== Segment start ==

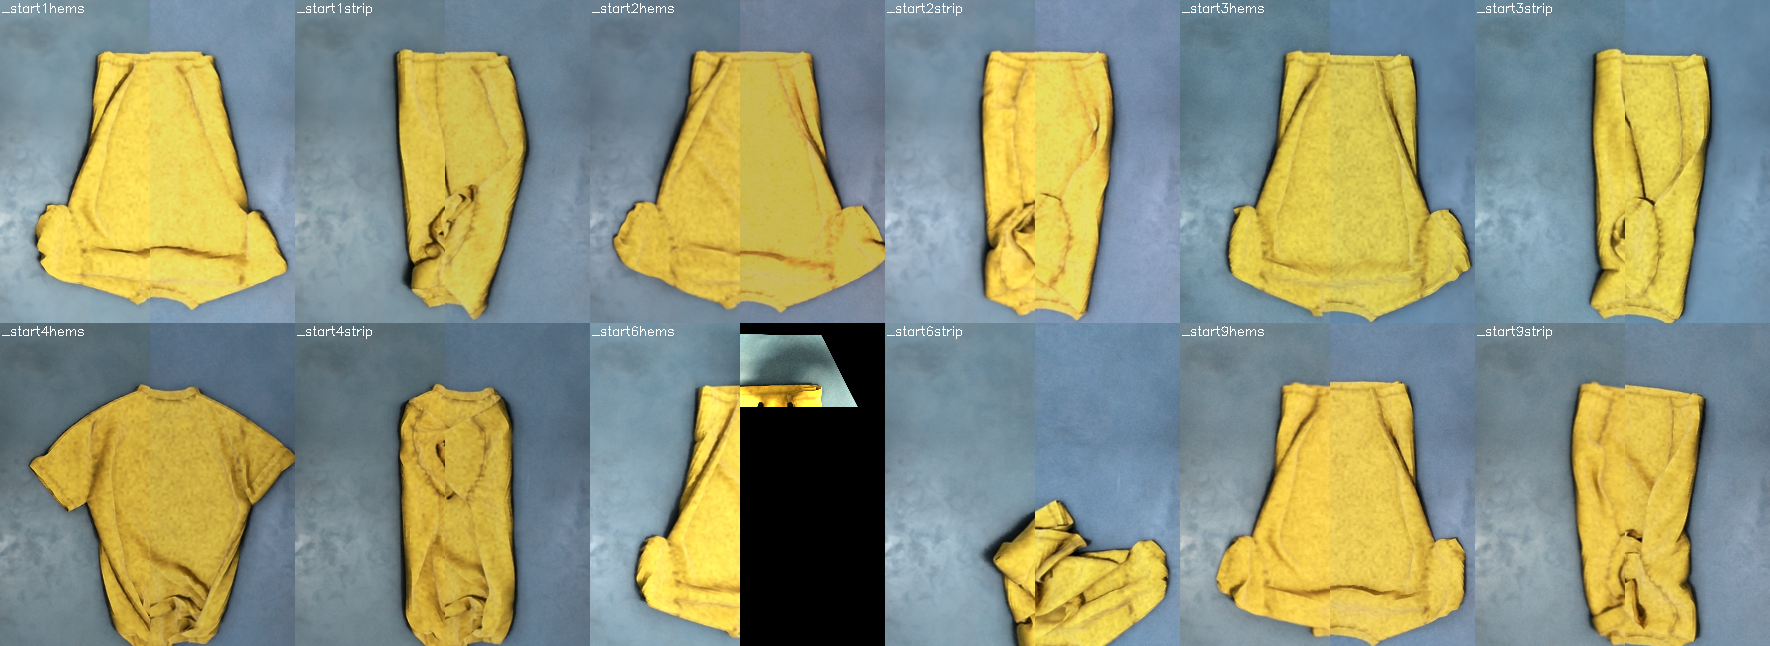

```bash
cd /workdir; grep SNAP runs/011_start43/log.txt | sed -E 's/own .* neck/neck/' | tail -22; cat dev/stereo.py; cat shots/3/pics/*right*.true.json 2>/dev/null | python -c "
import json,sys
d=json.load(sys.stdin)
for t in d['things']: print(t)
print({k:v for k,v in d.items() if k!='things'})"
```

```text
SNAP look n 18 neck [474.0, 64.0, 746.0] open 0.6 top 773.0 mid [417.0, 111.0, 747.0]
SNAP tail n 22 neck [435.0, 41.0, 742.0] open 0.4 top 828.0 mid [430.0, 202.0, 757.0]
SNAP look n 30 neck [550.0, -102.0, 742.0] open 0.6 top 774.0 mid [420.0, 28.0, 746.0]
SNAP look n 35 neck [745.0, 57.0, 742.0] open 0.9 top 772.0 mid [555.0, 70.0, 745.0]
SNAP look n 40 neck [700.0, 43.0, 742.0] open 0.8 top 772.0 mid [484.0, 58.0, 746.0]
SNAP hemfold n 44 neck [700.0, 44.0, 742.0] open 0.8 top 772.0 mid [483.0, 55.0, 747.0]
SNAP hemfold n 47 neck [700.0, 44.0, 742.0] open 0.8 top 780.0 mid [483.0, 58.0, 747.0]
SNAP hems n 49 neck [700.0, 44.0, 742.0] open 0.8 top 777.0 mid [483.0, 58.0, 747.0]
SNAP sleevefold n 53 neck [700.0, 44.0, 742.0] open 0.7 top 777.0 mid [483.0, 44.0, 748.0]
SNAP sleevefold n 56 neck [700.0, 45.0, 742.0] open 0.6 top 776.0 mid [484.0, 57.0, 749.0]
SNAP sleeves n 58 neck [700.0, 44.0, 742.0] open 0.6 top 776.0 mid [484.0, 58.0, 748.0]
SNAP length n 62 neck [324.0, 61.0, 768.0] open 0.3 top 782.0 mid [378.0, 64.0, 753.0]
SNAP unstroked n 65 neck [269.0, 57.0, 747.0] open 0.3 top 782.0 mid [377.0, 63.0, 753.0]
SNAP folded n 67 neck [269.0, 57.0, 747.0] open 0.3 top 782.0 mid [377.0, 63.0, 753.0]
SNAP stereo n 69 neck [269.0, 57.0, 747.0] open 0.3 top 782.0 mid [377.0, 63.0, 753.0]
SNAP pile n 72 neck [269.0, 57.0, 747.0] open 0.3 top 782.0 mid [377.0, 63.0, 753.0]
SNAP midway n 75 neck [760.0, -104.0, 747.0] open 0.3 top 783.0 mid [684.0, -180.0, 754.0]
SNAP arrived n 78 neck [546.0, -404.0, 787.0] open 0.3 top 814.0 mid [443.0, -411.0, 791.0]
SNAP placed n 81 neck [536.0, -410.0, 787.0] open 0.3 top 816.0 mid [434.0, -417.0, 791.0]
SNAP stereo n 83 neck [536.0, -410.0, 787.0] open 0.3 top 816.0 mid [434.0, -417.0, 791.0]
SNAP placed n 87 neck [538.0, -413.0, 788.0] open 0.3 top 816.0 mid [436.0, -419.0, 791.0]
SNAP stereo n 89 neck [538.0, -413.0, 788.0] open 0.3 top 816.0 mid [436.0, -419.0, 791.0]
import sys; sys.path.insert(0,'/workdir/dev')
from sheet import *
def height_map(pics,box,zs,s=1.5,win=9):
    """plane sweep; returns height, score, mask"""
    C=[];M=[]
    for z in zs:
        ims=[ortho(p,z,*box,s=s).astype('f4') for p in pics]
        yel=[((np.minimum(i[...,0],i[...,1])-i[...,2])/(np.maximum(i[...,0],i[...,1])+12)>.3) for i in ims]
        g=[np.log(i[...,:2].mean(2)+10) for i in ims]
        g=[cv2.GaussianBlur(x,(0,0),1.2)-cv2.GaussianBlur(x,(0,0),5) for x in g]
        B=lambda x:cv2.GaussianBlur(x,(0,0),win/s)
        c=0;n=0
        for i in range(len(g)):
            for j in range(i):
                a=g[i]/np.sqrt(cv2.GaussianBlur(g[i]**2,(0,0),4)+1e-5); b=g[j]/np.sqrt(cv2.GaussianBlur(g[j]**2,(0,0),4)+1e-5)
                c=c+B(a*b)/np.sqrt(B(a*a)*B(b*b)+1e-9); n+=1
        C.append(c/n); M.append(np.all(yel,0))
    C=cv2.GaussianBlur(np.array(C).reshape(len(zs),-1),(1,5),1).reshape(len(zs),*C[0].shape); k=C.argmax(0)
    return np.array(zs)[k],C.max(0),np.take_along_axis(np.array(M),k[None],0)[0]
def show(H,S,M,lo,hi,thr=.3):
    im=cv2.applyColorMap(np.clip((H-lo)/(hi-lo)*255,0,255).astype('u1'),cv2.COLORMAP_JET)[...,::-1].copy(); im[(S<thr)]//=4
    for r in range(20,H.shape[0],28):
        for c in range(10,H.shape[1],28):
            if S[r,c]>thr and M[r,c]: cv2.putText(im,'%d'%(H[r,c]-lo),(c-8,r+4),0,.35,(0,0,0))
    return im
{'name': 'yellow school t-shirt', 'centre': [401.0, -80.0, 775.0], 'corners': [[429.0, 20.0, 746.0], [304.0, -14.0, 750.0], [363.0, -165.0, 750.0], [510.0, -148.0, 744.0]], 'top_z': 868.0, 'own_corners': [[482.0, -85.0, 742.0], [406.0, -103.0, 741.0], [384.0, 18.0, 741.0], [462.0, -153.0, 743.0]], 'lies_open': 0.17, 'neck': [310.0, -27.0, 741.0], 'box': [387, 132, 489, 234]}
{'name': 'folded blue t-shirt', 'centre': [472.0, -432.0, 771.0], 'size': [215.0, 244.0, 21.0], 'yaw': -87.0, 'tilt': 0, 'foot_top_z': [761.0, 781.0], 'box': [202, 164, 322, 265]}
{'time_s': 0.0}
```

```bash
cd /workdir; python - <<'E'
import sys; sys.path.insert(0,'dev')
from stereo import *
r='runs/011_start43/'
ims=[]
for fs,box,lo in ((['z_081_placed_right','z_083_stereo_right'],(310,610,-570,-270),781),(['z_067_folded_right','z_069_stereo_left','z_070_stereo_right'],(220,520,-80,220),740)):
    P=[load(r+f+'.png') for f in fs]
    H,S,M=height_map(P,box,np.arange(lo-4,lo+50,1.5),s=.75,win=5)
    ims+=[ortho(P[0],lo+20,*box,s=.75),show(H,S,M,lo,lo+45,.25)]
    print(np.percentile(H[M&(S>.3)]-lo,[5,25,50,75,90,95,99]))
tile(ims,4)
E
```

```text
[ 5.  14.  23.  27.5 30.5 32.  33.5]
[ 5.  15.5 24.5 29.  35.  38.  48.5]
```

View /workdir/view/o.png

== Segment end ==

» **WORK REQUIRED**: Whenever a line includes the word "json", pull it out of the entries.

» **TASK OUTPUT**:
cd /workdir; grep SNAP runs/011_start43/log.txt | sed -E 's/own .* neck/neck/' | tail -22; cat dev/stereo.py; cat shots/3/pics/*right*.true.json 2>/dev/null | python -c "
import json,sys
d=json.load(sys.stdin)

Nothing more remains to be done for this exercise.